Heinz-Christian Strache hat zwar seine öffentliche Stellungnahme zur - im Vorfeld der Wien-Wahl diskutierten - Wohnsitzfrage abgesagt. Aber im "oe24.TV"-Interview erklärte er, dass er in Wien den Hauptwohnsitz habe, in Niederösterreich nur einen Nebenwohnsitz. In Klosterneuburg verbringe er zur am Wochenende zwei Tage mit seiner Familie.

Unter der Woche übernachte er "selbstverständlich" in Wien, sagte Strache laut "Österreich"-Aussendung. "Ich wohne immer in Wien", verwies er auf Geburt, Kindergarten, Schule und Ausbildung. "Aus Sicherheitsgründen" haben er nicht jede Wohnung als Hauptwohnsitz angemeldet gehabt. Im März habe er für die Kandidatur mit dem "Team HC Strache" bei der Gemeinderatswahl den Wohnsitz in Wien-Landstraße "sichergestellt", als seine Mutter ins Pflegeheim musste.
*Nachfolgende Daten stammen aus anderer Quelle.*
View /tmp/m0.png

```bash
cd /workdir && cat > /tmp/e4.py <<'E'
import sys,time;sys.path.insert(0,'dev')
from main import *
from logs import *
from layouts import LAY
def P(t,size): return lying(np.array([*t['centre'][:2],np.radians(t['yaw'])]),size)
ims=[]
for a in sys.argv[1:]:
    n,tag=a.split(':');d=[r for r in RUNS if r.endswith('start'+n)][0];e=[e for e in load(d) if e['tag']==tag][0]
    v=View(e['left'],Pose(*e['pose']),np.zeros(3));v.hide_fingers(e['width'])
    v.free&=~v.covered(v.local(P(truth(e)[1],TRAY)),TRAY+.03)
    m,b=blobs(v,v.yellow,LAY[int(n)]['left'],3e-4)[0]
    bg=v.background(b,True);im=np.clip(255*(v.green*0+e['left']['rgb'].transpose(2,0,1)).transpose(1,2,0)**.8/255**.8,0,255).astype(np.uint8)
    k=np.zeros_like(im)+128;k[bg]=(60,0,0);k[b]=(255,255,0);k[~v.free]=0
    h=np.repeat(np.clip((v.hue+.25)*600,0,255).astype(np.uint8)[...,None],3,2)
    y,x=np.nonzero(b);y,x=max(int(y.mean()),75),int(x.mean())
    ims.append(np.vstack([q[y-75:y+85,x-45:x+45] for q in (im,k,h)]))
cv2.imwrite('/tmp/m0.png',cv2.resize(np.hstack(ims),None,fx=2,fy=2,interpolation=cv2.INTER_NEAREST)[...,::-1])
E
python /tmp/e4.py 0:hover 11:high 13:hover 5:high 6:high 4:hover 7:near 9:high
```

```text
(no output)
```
Nun bringt ihn aber ausgerechnet eine von ihm ausgehende Klage gegen das Magazin "kontrast.at" in Bedrängnis. Wie das Blatt berichtet, ist in eben diesem Schriftsatz, der an das Landesgericht für Strafsachen in Wien gerichtet war, als Straches Adresse, jene in Klosterneuburg angegeben. Besonders pikant: die Klage wurde erst vor einer Woche, am 21. Juli eingereicht und damit auch eine Woche nach dem für die Wahlbehörde relevanten Stichtag, dem 14. Juli.